Я любил время, когда бар закрывался. Марис включала старые фильмы, и мы вместе их смотрели, завороженные тем, что происходило на экране. Я мог смотреть несколько фильмов подряд, мне бесконечно был интересен мир людей, который я быстро впитывал, запоминая жесты, поступки и характеры главных героев. Марис поражалась моему невежеству. Это отчасти забавляло ее. «Крестного отца» ты, конечно же, смотрел? спрашивала она меня, иронично улыбаясь. Не-е-ет? Да ладно? Ты меня разыгрываешь!» «А Джек Николсон тебе нравится?» «Ты что, не знаешь, кто такой Брюс Ли???» К тому моменту она поняла, что я вообще ничего не видел, и подтрунивала надо мной при каждом удобном случае, а случаев была масса. Я был абсолютно чистым листом, на котором даже не знал, как расписаться. Когда Марис узнала, что я не умею писать, она осторожно поставила пивную кружку, которую мыла, на стойку и сказала: «Да, судя по всему, тебе здорово досталось». После этого случая она научила меня читать и заставила выучить французский и английский.
Марис относилась ко мне как к другу, романтическими отношениями наше общение было не назвать. И каково же было мое удивление, когда как-то ночью я услышал стук в дверь. Я уже спал и думал, мне почудилось. Никто никогда не заходил ко мне. Я натянул джинсы и как был приоткрыл дверь. На пороге стояла Марис. Она шагнула ко мне и начала целовать. Я почувствовал, как у меня встает, мы легли на мою еще теплую простыню, и я взял ее.

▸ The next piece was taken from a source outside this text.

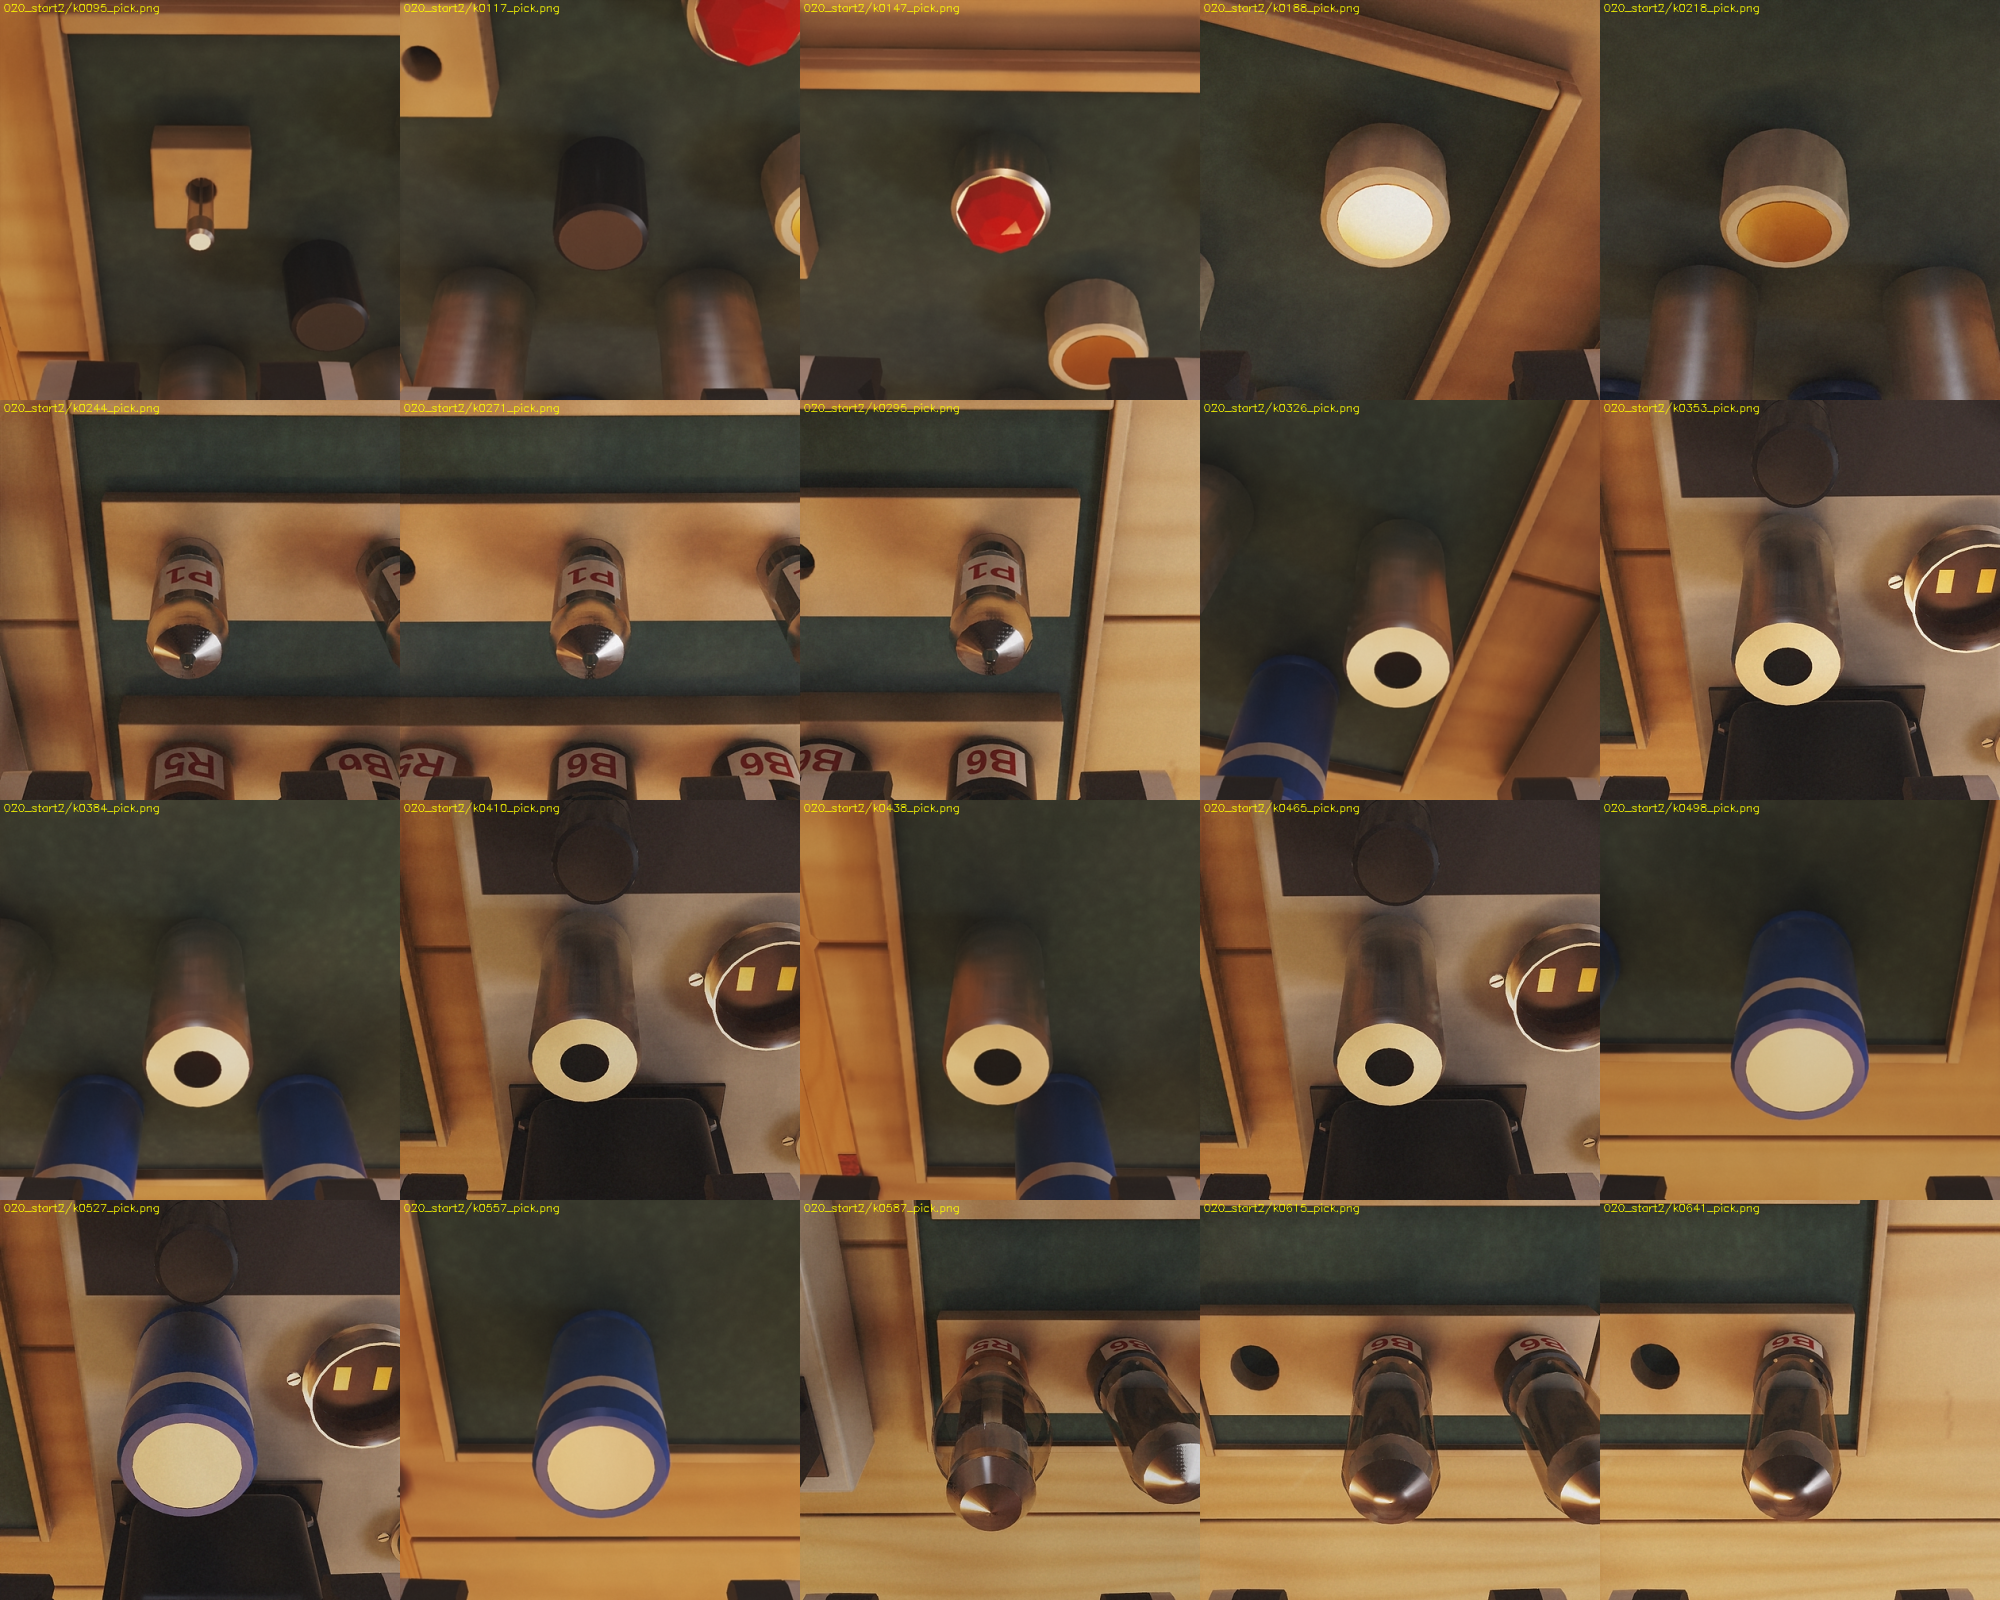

Я никогда бы не решился сделать это сам, и даже в тот момент, когда проникал в Марис и слышал ее стоны, не верил, что способен быть с кем-то, кроме тебя. Мы стали встречаться. Марис была открытой и позволяла мне делать с ней все, что я хотел. Я купил проигрыватель, и она каждый раз приносила новую пластинку. Мы проводили в постели несколько часов. Секс был легким и повторялся по два-три раза. Я был ее первым мужчиной. Она давала мне почувствовать, что я хорош, и заботилась обо мне. Я был на пике, она отвечала тем же.